The author and her brothers -- the original 1, 2, and 3.

“Are you me?” Number 2 asks Number 1. They both laugh as if it’s an inside joke. Number 1 repeats Number 2’s question. Giggles spills over, water boils.

My nephews are children. At an age where it’s neither embarrassing nor irresponsible to be naive. Their questions are hopeful, considerate, curious. At five and three they consider. Who is me and what is you and how are we one or many and where is me and you if you and me are here with one another but not one another or are we? 

The ease at which they ask this question is not the ease with which this question visits me, at night, lying alone in pitch black silence, considering with myself, “are you me?” 

Adolescent development is a bag of greens I’ve yet to wash and chop up. The most I can grasp is the truth that I was there, a youth growing swiftly and clumsily into the centaur of adulthood– half tax-abiding; half thumb-sucking. Then, there are the examples from my life. As a high school school teacher. The boys roaming in packs, scribbling on the board or balloons phallic symbols and phrases; the girls, their edges laid with wax, their wanting to know if, “Miss Harris will you get a nipple piercing with me?” Some of it is for shock, some of it is for release. Some of it is because I am young, and I look within the belief that we can relate. Because all they want is to relate. Then, there are examples from the reading, in the class I’m taking this semester at CCBC, PSYC 219, “adolescent psychology.” Developing children need emotional attunement, developing children require attention and support, developing children are forming an identity. Yet, living development, witnessing development, and reading about development hasn’t helped me answer Number 2’s question.

If you ask me, I’ll tell you I know who I am. First born’s last born. Woodlawn raised. The youngest of three.  The early writer, earlier reader. The teacher. The book designer. The panAfricanist. The bird feeder. The mushroom grower. The spiritualist suspicious of spiritualism. The lover of big and little flavors. The chronic thinker, chronic worrier, chronic hider. But there’s more. There are questions. Where do I belong? Where do I go? What choices have I made? Are my choices making me? What am I not seeing? How should I make my money? How much do I value wealth? Partnership? Am I strong enough? Can I forgive? Why do I feel disconnected? Can I ask for help? How do I ask? Act? Account? Made of questions, I slink through the day, confident and sure and also lost and knowing nothing. 
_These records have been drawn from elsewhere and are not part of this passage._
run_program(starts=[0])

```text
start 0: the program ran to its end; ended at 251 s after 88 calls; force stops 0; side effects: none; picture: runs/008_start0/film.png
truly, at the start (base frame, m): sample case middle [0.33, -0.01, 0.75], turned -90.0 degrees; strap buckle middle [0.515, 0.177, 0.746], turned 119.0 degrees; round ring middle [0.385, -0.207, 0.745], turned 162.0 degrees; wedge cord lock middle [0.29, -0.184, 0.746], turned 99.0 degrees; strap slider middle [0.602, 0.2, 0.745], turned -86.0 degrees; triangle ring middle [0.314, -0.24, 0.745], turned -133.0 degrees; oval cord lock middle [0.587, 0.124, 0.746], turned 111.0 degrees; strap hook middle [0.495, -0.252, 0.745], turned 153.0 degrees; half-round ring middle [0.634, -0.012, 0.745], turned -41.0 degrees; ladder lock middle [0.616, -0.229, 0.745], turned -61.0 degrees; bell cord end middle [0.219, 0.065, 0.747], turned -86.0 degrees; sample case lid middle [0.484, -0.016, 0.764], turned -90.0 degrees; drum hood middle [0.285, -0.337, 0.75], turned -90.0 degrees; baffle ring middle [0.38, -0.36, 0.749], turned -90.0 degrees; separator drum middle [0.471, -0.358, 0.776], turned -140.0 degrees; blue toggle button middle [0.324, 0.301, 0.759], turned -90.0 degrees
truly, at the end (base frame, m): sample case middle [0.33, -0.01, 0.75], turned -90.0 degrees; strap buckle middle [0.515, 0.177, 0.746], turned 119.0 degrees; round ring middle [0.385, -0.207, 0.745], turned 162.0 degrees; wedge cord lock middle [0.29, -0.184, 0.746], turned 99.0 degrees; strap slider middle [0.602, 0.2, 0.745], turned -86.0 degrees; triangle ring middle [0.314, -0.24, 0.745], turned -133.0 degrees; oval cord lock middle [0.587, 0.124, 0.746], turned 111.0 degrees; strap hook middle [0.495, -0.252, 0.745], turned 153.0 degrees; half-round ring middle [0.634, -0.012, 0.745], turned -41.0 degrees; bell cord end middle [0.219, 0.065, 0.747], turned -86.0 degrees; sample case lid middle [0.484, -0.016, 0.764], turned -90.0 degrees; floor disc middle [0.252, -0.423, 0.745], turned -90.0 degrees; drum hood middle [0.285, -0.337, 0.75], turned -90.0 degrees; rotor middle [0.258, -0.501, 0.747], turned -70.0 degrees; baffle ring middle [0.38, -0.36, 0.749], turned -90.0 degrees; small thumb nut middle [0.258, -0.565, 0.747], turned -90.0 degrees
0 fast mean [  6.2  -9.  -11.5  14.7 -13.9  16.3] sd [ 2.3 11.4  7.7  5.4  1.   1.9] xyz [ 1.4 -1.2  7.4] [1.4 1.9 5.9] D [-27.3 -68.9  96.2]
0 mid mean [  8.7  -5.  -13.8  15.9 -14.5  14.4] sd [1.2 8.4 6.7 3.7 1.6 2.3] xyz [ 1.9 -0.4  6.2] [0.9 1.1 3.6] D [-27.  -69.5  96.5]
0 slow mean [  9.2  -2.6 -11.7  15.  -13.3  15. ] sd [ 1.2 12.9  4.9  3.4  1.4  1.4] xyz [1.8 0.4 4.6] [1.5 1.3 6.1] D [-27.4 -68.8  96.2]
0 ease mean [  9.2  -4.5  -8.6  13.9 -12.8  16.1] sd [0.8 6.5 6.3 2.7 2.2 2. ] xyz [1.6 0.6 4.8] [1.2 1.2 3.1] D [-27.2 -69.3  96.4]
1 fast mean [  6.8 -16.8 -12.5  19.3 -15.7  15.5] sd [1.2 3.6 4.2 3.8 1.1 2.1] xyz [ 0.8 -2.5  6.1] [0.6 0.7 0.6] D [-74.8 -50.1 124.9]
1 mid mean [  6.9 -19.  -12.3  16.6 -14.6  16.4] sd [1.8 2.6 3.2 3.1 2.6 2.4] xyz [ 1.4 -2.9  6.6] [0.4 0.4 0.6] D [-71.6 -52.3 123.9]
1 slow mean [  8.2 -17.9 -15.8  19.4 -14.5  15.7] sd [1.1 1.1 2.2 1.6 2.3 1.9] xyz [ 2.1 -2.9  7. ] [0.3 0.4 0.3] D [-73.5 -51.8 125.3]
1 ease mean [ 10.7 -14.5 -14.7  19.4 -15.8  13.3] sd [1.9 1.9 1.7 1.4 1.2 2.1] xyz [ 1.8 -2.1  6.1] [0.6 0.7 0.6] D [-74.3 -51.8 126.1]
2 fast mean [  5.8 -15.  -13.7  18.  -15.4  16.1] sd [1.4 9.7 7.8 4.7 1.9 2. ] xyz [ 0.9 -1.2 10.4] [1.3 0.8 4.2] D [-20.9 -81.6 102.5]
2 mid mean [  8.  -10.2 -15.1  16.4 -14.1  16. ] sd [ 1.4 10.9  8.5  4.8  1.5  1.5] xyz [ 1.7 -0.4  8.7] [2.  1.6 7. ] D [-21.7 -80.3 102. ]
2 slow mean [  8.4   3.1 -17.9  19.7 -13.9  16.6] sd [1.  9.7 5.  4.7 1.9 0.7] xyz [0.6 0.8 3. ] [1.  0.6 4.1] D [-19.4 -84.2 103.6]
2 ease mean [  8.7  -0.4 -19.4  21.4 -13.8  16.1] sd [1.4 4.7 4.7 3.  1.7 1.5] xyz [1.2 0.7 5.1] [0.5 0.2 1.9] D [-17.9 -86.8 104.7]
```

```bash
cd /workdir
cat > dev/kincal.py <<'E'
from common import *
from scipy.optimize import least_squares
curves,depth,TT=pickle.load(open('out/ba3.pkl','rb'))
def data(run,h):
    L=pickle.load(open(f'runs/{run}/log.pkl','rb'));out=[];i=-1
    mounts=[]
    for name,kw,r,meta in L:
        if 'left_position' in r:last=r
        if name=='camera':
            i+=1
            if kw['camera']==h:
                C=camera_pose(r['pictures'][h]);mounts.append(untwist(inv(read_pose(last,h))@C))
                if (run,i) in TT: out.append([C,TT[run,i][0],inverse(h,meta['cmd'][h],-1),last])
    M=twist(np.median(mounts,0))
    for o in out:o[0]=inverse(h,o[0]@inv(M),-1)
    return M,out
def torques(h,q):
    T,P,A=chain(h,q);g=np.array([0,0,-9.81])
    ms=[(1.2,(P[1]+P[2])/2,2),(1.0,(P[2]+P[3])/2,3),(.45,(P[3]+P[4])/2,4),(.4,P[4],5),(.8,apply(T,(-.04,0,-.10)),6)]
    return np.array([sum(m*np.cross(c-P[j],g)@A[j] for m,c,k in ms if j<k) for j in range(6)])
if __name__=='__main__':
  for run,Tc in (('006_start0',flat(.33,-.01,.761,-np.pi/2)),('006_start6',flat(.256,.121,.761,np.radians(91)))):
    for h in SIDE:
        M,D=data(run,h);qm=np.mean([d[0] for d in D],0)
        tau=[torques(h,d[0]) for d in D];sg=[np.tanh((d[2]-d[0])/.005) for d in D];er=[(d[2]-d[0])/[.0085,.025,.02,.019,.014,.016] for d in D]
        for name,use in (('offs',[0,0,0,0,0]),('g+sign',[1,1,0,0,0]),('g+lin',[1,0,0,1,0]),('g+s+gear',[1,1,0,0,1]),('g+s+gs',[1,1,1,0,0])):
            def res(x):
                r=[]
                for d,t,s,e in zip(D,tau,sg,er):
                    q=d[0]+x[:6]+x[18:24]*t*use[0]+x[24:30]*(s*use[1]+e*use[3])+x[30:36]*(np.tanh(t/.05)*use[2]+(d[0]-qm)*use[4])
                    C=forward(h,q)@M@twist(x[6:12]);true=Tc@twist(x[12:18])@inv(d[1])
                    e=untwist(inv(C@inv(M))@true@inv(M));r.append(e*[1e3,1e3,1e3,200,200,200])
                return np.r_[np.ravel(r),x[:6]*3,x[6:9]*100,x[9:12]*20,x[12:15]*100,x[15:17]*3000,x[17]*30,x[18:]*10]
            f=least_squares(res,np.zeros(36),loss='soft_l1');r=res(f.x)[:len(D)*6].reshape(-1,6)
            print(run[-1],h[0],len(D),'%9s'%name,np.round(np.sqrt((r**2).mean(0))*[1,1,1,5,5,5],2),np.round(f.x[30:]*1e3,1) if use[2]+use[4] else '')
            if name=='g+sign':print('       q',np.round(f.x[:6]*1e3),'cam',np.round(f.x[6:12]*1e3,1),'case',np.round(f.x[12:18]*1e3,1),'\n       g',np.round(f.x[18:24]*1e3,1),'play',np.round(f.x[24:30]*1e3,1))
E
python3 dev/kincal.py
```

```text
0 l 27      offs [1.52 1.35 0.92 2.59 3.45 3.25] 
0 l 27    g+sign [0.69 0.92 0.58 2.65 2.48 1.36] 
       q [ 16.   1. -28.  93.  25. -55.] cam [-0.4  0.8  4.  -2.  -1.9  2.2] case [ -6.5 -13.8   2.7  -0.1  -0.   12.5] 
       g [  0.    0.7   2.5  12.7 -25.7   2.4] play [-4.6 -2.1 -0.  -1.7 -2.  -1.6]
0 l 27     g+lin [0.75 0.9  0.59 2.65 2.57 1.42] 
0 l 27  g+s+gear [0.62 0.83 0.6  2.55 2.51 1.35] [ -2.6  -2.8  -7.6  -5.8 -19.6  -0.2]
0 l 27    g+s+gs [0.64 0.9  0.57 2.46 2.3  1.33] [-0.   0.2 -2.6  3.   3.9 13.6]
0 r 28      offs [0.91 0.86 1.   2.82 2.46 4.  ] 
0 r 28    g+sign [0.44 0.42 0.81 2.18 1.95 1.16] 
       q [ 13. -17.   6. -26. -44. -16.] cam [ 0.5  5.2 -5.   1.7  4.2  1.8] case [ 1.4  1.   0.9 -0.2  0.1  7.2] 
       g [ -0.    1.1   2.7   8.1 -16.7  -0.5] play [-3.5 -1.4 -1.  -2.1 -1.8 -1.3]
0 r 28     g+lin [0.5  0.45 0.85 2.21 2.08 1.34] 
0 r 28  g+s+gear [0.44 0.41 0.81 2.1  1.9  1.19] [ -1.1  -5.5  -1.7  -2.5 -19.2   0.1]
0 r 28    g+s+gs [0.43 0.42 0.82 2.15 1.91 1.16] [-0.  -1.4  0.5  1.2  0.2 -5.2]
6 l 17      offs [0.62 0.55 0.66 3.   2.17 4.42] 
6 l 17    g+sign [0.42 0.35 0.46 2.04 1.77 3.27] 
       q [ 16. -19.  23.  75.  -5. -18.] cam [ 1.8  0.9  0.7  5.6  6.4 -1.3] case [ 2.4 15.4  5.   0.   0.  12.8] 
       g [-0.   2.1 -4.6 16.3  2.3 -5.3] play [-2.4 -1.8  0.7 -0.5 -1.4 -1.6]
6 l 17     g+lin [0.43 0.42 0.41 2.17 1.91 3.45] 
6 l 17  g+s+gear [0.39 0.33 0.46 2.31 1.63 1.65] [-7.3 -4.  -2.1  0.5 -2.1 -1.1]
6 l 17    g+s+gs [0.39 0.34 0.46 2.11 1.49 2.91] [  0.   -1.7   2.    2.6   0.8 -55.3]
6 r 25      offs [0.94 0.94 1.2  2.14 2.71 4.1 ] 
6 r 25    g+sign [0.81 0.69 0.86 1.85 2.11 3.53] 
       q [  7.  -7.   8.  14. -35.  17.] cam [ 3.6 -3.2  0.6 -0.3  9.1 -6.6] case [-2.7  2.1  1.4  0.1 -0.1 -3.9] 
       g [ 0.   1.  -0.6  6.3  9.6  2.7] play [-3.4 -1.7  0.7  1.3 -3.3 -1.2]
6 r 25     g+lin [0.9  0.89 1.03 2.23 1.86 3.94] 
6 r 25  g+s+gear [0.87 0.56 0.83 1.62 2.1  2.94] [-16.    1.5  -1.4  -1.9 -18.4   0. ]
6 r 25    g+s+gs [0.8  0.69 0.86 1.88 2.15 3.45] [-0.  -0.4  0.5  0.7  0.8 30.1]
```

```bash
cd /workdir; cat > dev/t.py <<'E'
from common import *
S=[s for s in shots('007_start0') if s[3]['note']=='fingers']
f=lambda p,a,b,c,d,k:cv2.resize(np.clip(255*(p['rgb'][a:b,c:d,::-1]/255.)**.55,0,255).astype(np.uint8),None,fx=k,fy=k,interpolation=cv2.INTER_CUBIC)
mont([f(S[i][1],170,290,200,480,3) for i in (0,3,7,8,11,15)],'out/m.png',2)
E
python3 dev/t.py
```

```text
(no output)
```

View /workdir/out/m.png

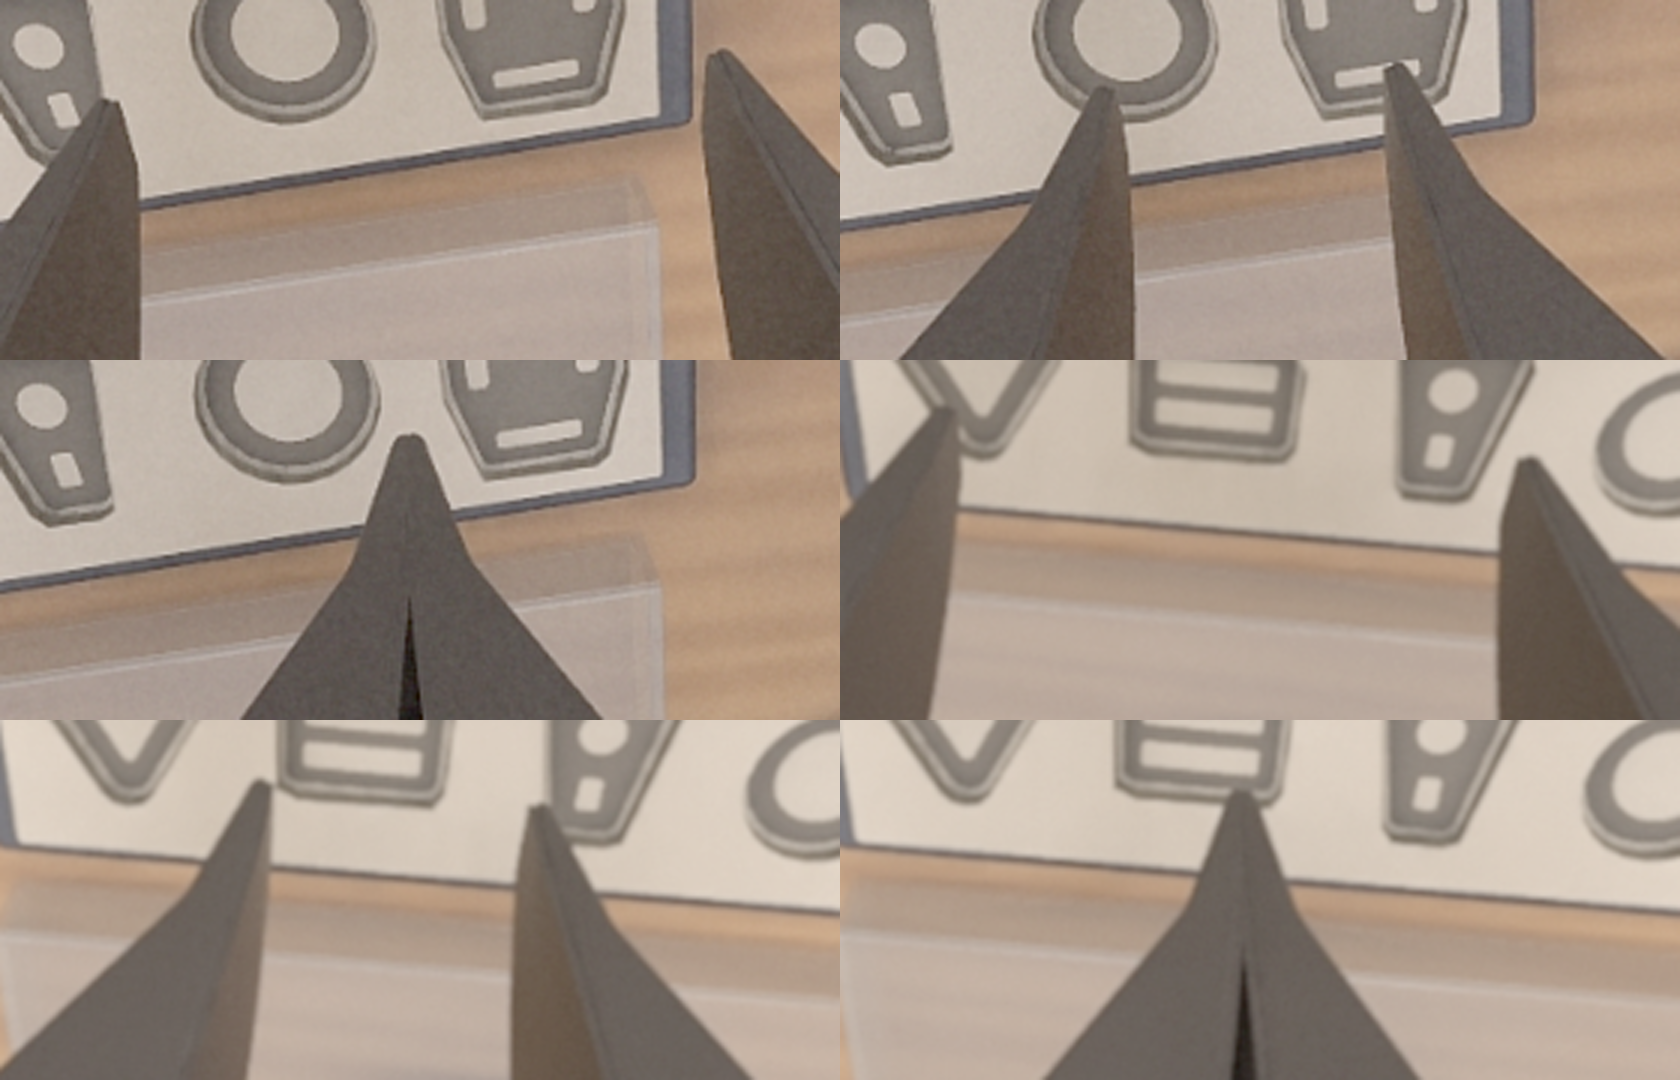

A few years ago, I made one decision that’s shaped the course of everything after: I decided to live alone. I felt crowded. Surrounded. Insulated in a way I was convinced was no longer serving me. So I got a studio between Druid Hill and Mondawmin. And that first year was like summer. I was under employed. Sleeping late into the day. Walking daily. Cooking new recipes. Taking music as medicine. Inviting friends over, going over to friends’. The space was a gift. Until my bestie neighbors moved away, I got dumped. Then, my best friend from childhood moved away, then my grandaddy died. Then, after the rent embezzlement scandal, I moved to the East side. And now when I come home– the light winking out above Lake Montebello, Cricket meowing as welcome or need, the absence feels crowded; insulating in a way that I’m not sure is serving me anymore. 

I open Time Passages. It reads:

 “Pluto in the fourth house gives you an intense desire for emotional security. Your security needs may manifest as a fixation for a place to reside which can be completely safe, or controlled. You have a strong survival urge, and are likely to go through many changes in your relationship to your home environment as you go through life. As a defense, you may be obsessively attached to making a home environment for yourself that is exactly the way you want it. There could be a tendency for dictatorial behavior on the home front, or other compulsive behavior in search of safety and security such as seeking isolation rather than sharing.” 

Before I read this I thought my desire for a home of my own was about creating structure and an introverted need for managing socialization. But I didn’t notice how quickly it just became about control and belonging. 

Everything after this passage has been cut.